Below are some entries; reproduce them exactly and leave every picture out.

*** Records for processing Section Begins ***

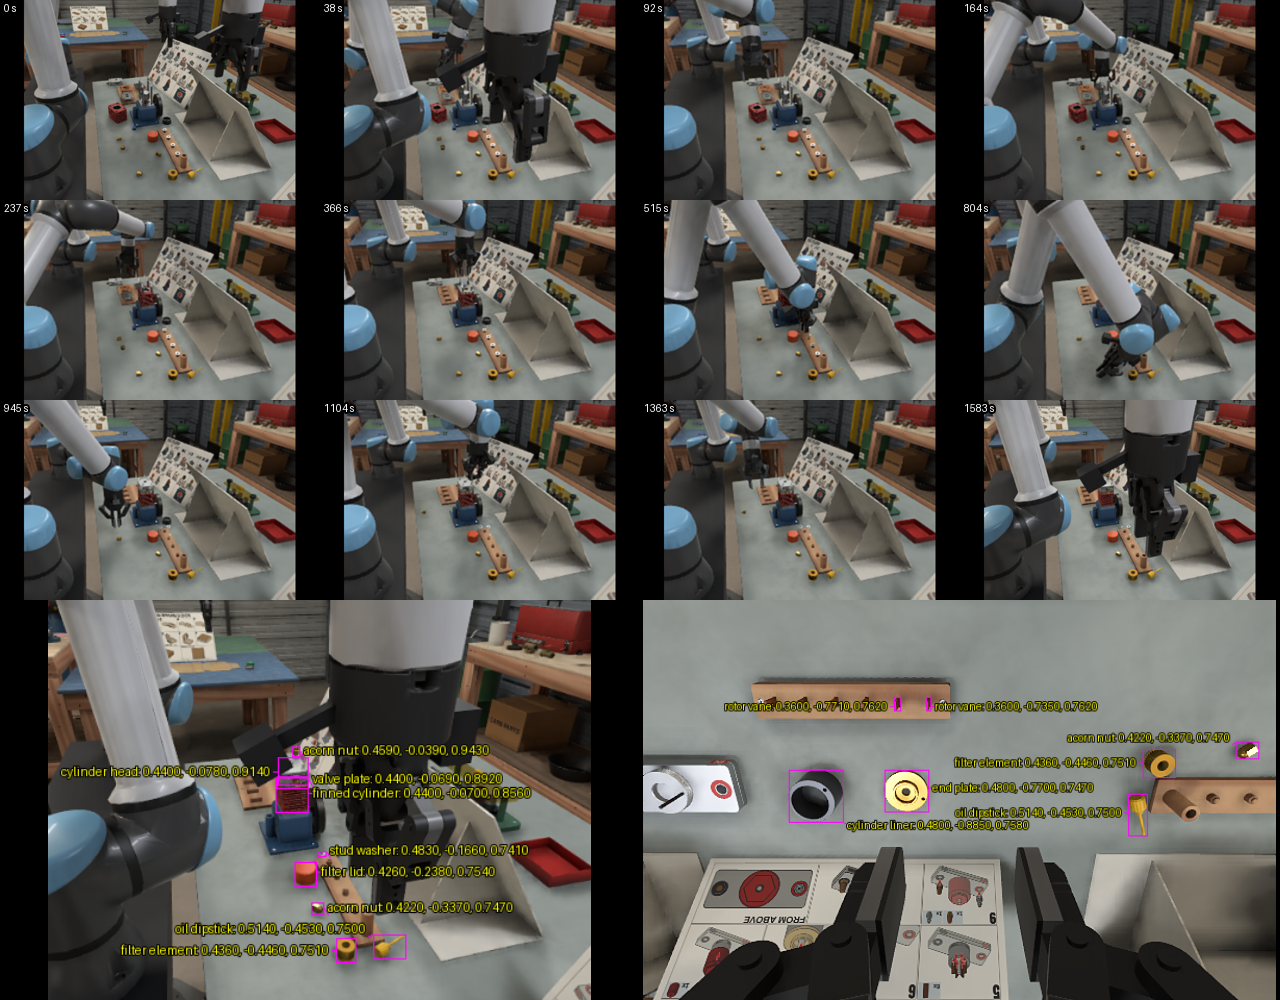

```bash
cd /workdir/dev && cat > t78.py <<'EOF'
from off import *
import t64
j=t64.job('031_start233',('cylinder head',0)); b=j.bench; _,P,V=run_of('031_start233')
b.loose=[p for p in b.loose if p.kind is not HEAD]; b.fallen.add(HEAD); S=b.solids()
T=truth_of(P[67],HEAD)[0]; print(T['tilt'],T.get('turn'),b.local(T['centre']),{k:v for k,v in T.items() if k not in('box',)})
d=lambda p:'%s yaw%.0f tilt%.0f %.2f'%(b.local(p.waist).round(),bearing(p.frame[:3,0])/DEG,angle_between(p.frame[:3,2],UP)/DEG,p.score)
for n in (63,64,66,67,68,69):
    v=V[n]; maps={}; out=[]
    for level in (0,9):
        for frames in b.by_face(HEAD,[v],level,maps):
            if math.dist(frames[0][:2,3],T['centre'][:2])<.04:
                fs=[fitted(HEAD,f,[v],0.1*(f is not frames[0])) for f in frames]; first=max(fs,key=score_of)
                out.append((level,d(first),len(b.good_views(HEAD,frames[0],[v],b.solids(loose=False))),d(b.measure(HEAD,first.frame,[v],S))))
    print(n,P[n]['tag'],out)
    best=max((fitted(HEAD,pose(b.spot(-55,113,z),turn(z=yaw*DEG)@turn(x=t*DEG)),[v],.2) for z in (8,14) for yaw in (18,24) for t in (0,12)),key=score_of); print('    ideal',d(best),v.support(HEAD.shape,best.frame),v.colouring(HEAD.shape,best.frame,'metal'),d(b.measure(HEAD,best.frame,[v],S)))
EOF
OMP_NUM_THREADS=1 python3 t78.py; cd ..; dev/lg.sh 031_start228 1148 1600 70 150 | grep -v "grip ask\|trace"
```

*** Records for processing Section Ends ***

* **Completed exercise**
```bash
cd /workdir/dev && cat > t78.py <<'EOF'
from off import *
import t64
j=t64.job('031_start233',('cylinder head',0)); b=j.bench; _,P,V=run_of('031_start233')
b.loose=[p for p in b.loose if p.kind is not HEAD]; b.fallen.add(HEAD); S=b.solids()
T=truth_of(P[67],HEAD)[0]; print(T['tilt'],T.get('turn'),b.local(T['centre']),{k:v for k,v in T.items() if k not in('box',)})
d=lambda p:'%s yaw%.0f tilt%.0f %.2f'%(b.local(p.waist).round(),bearing(p.frame[:3,0])/DEG,angle_between(p.frame[:3,2],UP)/DEG,p.score)
for n in (63,64,66,67,68,69):
    v=V[n]; maps={}; out=[]
    for level in (0,9):
        for frames in b.by_face(HEAD,[v],level,maps):
            if math.dist(frames[0][:2,3],T['centre'][:2])<.04:
                fs=[fitted(HEAD,f,[v],0.1*(f is not frames[0])) for f in frames]; first=max(fs,key=score_of)
                out.append((level,d(first),len(b.good_views(HEAD,frames[0],[v],b.solids(loose=False))),d(b.measure(HEAD,first.frame,[v],S))))
    print(n,P[n]['tag'],out)
    best=max((fitted(HEAD,pose(b.spot(-55,113,z),turn(z=yaw*DEG)@turn(x=t*DEG)),[v],.2) for z in (8,14) for yaw in (18,24) for t in (0,12)),key=score_of); print('    ideal',d(best),v.support(HEAD.shape,best.frame),v.colouring(HEAD.shape,best.frame,'metal'),d(b.measure(HEAD,best.frame,[v],S)))
EOF
OMP_NUM_THREADS=1 python3 t78.py; cd ..; dev/lg.sh 031_start228 1148 1600 70 150 | grep -v "grip ask\|trace"
```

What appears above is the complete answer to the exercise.